Lizzie felt the jealous bile rise in her chest as it had done the previous night. The others were all looking at her and she tried to keep her face blank. She had never been particularly good at hiding her feelings although she suspected she was getting better at it lately. She had certainly managed to deceive Nat as to how she felt about him. But she wished she could stop thinking about him. That would be a step forward.
“I believe that Nat was there at Lady Willoughby’s invitation,” she said. She stumbled a little over Nat’s name, which was odd. She could not call him Lord Waterhouse, of course, for they had been friends for years and everyone would think it odd. But nor could she apparently talk of him with the same casual carelessness she had always used. She felt very self-conscious, all the more so as Lydia’s steady gaze was on her and was making Lizzie feel horribly vulnerable.
“Lady Willoughby is Lady Wheeler’s cousin and I understand she is also an old flame of Nat’s,” she added hurriedly.
“I wonder then if Lady Willoughby had anything to do with Flora jilting Lord Waterhouse?” Lydia said. “Perhaps if he met her again before the wedding and they rekindled their romance-” she broke off. “That would not be like Lord Waterhouse, though.
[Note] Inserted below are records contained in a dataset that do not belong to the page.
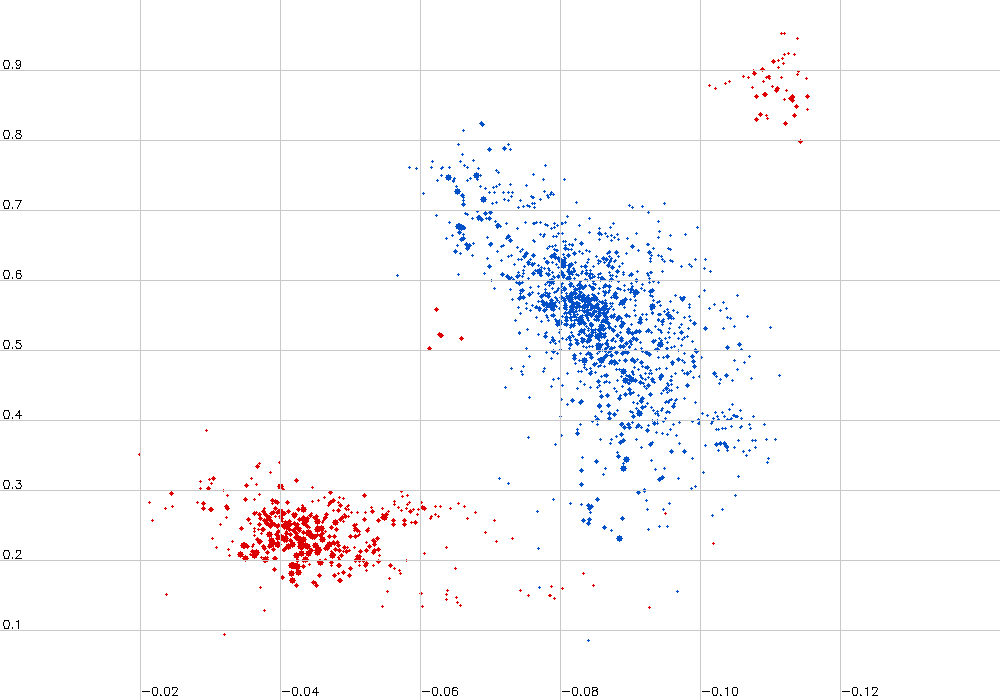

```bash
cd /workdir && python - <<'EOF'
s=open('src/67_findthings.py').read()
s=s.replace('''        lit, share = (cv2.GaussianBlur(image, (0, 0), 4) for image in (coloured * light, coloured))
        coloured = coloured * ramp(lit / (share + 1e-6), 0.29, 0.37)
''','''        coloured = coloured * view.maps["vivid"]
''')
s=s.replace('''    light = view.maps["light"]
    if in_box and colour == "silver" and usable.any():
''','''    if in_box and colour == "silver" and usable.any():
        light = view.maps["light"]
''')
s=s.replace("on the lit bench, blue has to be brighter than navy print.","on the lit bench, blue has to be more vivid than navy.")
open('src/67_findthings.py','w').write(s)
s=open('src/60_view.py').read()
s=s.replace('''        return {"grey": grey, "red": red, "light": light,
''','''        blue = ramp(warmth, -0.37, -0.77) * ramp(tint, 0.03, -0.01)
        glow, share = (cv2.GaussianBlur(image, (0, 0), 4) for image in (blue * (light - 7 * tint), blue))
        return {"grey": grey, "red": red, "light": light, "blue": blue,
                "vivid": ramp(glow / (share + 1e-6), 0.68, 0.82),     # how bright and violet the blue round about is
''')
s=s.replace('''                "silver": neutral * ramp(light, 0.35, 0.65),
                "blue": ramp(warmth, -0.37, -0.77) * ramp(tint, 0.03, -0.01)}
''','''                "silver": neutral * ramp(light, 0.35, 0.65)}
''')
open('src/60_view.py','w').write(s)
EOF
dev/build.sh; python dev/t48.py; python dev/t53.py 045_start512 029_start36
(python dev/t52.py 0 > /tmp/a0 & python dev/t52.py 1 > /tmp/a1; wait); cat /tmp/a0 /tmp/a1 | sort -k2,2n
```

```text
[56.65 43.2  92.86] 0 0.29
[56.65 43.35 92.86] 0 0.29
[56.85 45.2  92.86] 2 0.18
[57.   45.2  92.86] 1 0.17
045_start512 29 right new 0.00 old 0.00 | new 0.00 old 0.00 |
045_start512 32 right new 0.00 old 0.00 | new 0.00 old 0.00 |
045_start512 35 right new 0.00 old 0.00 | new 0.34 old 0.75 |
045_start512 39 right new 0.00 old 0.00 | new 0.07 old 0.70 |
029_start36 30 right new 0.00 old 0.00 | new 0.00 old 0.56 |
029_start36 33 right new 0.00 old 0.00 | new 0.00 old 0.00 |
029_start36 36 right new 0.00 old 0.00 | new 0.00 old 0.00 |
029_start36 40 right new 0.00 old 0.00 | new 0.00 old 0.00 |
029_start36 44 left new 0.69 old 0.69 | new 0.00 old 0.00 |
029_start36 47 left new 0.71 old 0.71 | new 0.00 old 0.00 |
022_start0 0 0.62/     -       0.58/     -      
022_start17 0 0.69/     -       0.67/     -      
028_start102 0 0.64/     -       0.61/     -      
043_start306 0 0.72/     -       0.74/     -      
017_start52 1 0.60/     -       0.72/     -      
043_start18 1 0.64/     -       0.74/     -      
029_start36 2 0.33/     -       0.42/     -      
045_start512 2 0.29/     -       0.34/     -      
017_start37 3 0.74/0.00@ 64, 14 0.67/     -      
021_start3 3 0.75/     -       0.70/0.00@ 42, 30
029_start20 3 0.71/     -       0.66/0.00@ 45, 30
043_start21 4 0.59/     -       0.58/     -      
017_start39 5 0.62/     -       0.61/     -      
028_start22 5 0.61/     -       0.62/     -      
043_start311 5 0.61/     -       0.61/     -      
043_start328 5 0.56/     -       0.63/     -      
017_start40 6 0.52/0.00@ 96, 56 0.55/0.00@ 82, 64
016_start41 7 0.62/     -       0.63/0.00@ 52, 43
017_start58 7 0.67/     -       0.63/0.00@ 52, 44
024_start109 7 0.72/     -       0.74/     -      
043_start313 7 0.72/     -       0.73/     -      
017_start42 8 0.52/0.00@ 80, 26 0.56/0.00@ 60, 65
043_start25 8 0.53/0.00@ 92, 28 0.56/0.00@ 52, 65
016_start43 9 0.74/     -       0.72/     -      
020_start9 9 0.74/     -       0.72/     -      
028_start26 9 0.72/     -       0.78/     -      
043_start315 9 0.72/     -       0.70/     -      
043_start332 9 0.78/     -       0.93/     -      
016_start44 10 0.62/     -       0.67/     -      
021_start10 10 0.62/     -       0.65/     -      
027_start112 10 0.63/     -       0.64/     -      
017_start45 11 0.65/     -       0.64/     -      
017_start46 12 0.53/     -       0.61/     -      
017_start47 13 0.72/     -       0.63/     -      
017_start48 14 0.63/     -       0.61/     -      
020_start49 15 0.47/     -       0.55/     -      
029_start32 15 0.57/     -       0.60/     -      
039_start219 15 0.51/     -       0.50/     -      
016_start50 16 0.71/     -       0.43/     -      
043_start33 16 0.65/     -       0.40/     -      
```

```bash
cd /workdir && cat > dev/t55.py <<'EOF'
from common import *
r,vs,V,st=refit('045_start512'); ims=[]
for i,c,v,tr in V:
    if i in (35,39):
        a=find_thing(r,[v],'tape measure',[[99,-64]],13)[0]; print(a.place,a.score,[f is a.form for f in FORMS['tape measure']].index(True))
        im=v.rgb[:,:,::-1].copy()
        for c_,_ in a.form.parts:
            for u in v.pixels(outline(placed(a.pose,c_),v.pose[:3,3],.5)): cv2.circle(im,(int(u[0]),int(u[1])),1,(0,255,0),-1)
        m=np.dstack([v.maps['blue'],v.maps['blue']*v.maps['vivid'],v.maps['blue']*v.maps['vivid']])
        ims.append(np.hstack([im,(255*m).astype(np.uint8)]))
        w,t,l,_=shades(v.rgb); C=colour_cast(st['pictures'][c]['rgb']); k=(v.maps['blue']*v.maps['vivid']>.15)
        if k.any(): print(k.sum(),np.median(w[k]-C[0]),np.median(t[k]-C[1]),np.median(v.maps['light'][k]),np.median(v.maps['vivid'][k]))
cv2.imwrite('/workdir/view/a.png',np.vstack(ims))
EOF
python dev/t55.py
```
He is far too honorable to trifle with a lady’s feelings like that.” She turned her inquiring gaze back to Lizzie. “Has he confided in you, Lizzie? We are all quite puzzled as to why the wedding was called off.”
“He has said nothing to me,” Lizzie said. She stared hard into the depths of her lemonade glass. “I have no notion.”
“He won’t tell Miles or Dexter, either,” Alice said. “It is very odd.”
“Perhaps,” Laura said, “it is Flora who has another beau. I hear she has been walking up near High Top Farm lately, Alice.”